2)The next is to play written solo’s, you need to be confident in yourself to play out in a crowd, play it loud and play it proud. By this time, you know your instrument fairly well so you can adjust and change things up while your playing. During written solo’s, you have to forget balance, and be heard, but to make sure your tone quality remains good. 3)Finally is the biggest step of all is to jump from soloing, to improv. By this time, you know your instrument very well and can listen to the background and play with themes that go on throughout the music. You can play something totally contrary to the background, just because its a solo, or play a supported line by listening in to the rest of the band, but you must interact with the band one way or another.
Very nice blog, if you wan’t , i can elaborate on the last three, lol.

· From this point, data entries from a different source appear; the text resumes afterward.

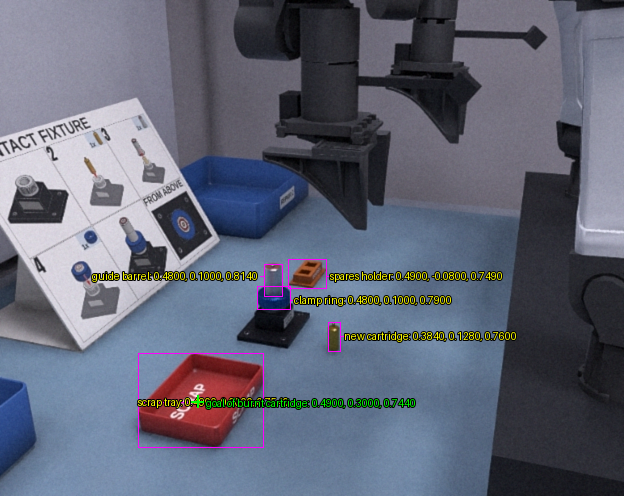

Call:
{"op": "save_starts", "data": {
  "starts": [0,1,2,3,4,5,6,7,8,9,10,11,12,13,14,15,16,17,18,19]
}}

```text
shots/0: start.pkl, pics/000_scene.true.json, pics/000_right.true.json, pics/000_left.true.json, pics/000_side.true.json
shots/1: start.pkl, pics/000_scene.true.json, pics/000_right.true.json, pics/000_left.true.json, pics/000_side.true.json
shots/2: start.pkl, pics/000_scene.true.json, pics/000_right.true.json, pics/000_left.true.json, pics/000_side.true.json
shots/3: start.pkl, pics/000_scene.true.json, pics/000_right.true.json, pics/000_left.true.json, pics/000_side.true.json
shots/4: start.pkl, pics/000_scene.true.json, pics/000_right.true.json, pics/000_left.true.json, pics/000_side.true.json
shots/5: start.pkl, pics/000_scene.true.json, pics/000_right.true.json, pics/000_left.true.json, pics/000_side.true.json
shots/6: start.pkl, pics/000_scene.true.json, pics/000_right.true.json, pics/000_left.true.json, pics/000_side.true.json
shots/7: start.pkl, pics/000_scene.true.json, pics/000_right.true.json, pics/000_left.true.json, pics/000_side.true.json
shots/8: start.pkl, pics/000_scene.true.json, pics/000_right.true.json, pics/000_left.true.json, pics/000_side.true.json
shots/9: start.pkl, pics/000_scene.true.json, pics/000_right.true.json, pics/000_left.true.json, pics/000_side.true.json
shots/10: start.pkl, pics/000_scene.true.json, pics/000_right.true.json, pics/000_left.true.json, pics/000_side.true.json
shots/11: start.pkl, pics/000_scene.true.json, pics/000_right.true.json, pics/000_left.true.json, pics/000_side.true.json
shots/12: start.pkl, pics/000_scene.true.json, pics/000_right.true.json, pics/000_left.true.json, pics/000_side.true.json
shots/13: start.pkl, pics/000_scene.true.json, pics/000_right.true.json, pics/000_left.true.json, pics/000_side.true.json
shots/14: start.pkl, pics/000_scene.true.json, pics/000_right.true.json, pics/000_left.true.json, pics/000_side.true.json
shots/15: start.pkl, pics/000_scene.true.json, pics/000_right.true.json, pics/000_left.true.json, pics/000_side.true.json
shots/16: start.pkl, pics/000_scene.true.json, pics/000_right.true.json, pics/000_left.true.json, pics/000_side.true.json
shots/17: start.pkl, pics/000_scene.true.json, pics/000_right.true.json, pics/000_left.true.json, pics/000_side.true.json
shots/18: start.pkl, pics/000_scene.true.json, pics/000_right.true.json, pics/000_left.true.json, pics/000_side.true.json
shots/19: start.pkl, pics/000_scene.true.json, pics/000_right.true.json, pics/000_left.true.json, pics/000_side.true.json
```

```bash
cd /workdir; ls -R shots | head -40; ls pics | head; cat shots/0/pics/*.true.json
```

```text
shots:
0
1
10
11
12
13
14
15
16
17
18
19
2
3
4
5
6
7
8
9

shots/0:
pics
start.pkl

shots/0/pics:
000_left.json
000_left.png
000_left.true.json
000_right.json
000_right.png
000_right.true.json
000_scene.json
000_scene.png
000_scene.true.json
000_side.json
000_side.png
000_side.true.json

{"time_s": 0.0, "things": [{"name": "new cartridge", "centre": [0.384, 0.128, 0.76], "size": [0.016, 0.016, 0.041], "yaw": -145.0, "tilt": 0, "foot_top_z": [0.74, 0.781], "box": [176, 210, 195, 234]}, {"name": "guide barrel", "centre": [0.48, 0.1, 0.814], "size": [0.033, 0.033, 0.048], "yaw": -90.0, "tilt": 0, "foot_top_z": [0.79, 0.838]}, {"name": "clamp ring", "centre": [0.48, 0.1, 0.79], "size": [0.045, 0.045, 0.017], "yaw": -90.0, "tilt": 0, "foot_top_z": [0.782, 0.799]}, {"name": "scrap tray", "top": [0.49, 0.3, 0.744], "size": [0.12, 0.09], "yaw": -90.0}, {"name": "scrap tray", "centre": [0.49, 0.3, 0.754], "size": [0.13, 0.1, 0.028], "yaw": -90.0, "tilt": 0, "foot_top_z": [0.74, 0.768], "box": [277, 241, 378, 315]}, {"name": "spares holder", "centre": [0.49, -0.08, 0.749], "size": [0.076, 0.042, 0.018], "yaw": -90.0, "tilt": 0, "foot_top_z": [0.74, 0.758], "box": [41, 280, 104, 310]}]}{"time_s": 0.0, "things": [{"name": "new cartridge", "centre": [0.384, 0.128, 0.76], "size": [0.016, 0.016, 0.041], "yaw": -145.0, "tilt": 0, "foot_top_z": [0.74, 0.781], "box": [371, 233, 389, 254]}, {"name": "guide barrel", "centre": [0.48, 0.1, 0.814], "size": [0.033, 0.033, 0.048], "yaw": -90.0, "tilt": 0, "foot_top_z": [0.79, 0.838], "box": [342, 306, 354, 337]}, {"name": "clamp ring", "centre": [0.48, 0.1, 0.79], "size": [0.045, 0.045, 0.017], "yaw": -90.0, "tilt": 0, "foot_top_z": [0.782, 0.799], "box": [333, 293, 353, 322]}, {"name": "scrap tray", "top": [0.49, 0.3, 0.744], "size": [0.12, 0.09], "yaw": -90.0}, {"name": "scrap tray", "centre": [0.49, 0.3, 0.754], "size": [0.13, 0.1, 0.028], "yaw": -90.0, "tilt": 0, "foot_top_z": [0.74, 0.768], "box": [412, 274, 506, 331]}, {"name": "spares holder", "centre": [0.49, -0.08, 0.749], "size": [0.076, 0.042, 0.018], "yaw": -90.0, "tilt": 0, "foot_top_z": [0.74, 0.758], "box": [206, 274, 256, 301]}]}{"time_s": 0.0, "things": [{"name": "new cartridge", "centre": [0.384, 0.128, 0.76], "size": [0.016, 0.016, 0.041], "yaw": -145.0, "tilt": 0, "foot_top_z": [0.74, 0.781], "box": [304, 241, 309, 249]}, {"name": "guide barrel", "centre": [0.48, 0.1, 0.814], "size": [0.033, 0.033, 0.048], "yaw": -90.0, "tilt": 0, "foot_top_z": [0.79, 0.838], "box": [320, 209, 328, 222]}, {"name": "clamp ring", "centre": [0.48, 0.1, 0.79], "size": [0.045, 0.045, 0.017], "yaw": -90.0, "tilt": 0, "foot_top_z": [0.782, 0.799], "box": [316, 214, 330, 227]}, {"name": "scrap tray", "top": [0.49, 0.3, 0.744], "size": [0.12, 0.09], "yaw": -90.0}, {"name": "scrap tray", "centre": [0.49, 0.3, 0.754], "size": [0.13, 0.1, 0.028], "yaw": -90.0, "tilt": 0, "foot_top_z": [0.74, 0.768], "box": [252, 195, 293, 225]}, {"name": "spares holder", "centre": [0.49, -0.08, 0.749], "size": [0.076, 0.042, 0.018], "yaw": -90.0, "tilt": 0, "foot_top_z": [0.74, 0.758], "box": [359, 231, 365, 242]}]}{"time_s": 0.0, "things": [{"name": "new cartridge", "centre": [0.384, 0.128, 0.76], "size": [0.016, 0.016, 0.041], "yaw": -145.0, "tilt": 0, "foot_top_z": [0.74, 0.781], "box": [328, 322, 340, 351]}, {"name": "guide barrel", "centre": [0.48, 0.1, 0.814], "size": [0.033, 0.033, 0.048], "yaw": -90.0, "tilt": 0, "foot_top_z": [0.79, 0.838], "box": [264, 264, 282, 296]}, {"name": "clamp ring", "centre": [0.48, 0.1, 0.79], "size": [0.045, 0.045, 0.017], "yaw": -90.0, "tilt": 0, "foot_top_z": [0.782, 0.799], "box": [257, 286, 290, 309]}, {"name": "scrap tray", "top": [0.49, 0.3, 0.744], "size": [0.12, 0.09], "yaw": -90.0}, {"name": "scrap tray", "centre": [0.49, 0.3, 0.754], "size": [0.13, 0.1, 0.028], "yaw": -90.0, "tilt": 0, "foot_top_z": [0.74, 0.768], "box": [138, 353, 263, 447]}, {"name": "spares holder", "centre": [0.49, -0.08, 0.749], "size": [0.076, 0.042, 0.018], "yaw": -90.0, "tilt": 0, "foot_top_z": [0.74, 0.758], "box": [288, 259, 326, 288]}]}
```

But nice entry :)
This is a very nice blog Rachel. If more people like you dedicate themselves to jazz like this, then we’ve got nothing to worry about, and thank you for putting my friends and I in your blog.
Very nice post. It’s good to see an interest in jazz. I was at the jazz festival and got to hear your band. You guys had a really nice sound and played well together. Congratulations on the finish.
I recorded much of the latter set, which included Newbury Park, Westlake, West Ranch, and all but one song from CSULB’s set. It’s up on YouTube, just search for Newbury Park Jazz Festival and you will find a playlist with 19 songs.
I was kinda hoping you would respond Rachel, I check this every couple of days, to see if you’ve been on… I wan’t to hear from you. You amazingly gifted, and more-than well endowed musical prodigy. Haha. Hope to hear from, and see you soon.
I’m so grateful to see responses from you guys! It was nice meeting you, Carlos & Sean. I’m relieved to see that some students are just as interested in jazz as I am — keep in touch. :)
As for the delayed response, I’m pointing my finger at my AP review books, haha.